Trust Me, I'm Lying: Confessions of a Media Manipulator
- First edition (US)
- Author: Ryan Holiday
- Cover artist: Erin Tyler
- Language: English
- Subject: Marketing, Journalism, The Internet
- Genre: Non-fiction
- Publisher: Portfolio (US) Profile Books (UK)
- Publication date: July 19, 2012
- Publication place: United States
- Pages: 288 pages
- ISBN: 978-1591845539
- OCLC: 1021884532
- Dewey Decimal: 659.20285'67532–dc23
- LC Class: HF534.H7416

= Trust Me, I'm Lying =

2012 book by Ryan Holiday

Trust Me, I'm Lying: Confessions of a Media Manipulator is a book by Ryan Holiday chronicling his time working as a media strategist for clients including Tucker Max, Robert Greene, and Dov Charney.

==Background and description==
Trust Me, I'm Lying was billed as an exposé of the online journalism system that rose to prominence in the decade before the book's 2012 publication.

Holiday is the former Director of Marketing for American Apparel, where he created controversial campaigns that garnered widespread publicity.

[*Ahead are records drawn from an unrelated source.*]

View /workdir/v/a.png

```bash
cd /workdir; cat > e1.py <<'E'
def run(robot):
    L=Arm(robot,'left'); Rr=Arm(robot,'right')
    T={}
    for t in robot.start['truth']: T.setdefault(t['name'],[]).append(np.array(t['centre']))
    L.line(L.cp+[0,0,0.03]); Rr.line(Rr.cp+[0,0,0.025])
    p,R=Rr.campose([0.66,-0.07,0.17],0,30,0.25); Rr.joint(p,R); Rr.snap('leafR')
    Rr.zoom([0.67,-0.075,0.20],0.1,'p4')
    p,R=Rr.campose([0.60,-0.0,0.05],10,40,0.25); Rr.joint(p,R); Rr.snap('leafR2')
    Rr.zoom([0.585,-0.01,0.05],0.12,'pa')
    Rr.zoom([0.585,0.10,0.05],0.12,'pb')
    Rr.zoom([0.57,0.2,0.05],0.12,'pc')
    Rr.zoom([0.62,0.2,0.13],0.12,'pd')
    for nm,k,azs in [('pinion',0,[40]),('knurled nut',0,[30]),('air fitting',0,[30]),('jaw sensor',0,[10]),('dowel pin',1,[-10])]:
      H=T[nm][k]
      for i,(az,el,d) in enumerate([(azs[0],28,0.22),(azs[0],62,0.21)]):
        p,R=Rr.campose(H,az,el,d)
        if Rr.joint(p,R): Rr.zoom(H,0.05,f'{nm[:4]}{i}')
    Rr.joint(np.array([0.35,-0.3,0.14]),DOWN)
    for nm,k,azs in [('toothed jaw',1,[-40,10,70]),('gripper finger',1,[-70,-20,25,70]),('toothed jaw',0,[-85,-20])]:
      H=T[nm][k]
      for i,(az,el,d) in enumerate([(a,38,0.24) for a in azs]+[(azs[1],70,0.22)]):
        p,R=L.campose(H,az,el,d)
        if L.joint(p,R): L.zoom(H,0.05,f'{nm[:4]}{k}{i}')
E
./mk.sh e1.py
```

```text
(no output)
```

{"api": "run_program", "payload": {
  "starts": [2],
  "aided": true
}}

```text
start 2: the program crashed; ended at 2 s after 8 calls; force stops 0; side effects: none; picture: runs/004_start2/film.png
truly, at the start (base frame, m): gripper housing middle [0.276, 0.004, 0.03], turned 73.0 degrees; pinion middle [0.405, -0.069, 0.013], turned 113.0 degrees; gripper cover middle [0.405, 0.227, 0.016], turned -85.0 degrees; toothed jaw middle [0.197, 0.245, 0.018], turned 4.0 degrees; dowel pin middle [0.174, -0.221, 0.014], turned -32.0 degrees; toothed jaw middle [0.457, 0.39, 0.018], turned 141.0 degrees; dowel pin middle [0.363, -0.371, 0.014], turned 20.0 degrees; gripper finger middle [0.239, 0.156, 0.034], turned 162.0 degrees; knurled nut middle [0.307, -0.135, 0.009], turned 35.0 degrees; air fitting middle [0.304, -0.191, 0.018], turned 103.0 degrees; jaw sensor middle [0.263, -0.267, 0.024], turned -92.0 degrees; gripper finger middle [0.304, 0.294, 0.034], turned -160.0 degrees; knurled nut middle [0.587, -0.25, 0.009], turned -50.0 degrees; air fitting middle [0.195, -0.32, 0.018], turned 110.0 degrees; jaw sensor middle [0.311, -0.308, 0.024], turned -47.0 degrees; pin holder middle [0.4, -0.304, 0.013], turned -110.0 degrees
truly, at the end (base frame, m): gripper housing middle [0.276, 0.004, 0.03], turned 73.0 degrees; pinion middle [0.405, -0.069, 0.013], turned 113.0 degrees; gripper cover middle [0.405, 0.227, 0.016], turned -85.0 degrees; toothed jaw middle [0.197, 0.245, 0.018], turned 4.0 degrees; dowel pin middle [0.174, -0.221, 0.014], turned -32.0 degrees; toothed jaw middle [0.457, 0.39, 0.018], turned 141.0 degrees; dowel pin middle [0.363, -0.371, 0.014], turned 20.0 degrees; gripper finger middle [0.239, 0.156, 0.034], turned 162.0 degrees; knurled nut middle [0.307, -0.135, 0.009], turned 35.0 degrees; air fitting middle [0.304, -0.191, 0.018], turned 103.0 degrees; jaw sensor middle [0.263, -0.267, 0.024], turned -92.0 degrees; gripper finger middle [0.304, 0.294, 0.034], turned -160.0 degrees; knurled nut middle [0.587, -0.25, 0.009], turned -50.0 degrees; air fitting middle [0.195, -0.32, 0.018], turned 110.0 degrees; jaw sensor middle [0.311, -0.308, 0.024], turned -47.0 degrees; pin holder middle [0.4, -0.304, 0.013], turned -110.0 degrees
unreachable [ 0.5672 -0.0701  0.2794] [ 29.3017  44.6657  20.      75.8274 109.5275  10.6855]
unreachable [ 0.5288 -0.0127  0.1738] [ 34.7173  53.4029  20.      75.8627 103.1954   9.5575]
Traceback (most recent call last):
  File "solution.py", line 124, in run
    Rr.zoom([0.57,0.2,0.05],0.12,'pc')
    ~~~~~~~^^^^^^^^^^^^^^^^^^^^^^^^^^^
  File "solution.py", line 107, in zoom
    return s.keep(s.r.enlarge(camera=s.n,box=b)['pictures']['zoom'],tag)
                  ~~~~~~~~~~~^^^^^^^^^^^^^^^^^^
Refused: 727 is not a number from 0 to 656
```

Holiday has also done publicity work for Tucker Max, including marketing for the film adaptation of I Hope They Serve Beer in Hell and a media stunt about Max's failed attempt to donate $500,000 to Planned Parenthood.

The book is split into two parts: the first explains why blogs matter, how they drive the news, and how they can be manipulated, while the second shows what happens when this is done, how it backfires, and the consequences of the current media system.

As an example of his argument that blogs shape the news, Holiday outlines how the political blog Politico dedicated significant coverage to the campaign of Tim Pawlenty two years before the 2012 elections in order to generate pageviews for advertisers. Although Pawlenty did not yet have an official campaign, this kickstarted the media cycle which painted Pawlenty as a serious presidential candidate. As an example of the pageview-intensive blogosphere, Holiday uses the example of Jezebel writer Irin Carmon's attack on Jon Stewart and The Daily Show with misleading claims of "The Daily Show's Woman Problem." The book is also the source of a marketing and media concept now referred to as "trading up the chain", in which news is broken on small blogs and passed to successively larger and more influential media outlets.

==Release==
In 2011, it was reported that Holiday received a $500,000 advance for a tell-all exposé about these clients and the modern media system from Portfolio, a subsidiary of Penguin Books. However, some outlets later accused the advance of being a strategic marketing stunt engineered by Holiday, which he eventually confirmed as true in a later interview.

Trust Me, I'm Lying debuted on The Wall Street Journal bestseller list. Publishers Weekly stated that "Media students and bloggers would do well to heed Holiday's informative, timely, and provocative advice." Kirkus Reviews called Trust Me, I'm Lying "[a] sharp and disturbing look into the world of online reality."

In anticipation of the book's release, Holiday infiltrated the public relations service Help a Reporter Out and posed as an "expert" on various issues to show that journalists will print statements without fact checking. Holiday made decoy claims to prove the point; some of those were subsequently quoted in articles about subjects ranging from boating upkeep to insomnia to vinyl records in outlets such as The New York Times, MSNBC, and ABC, and the story was profiled in Forbes and Yahoo! News.

In 2013, The Edmonton Journal named Trust Me, I'm Lying one of their "favourite books of the year."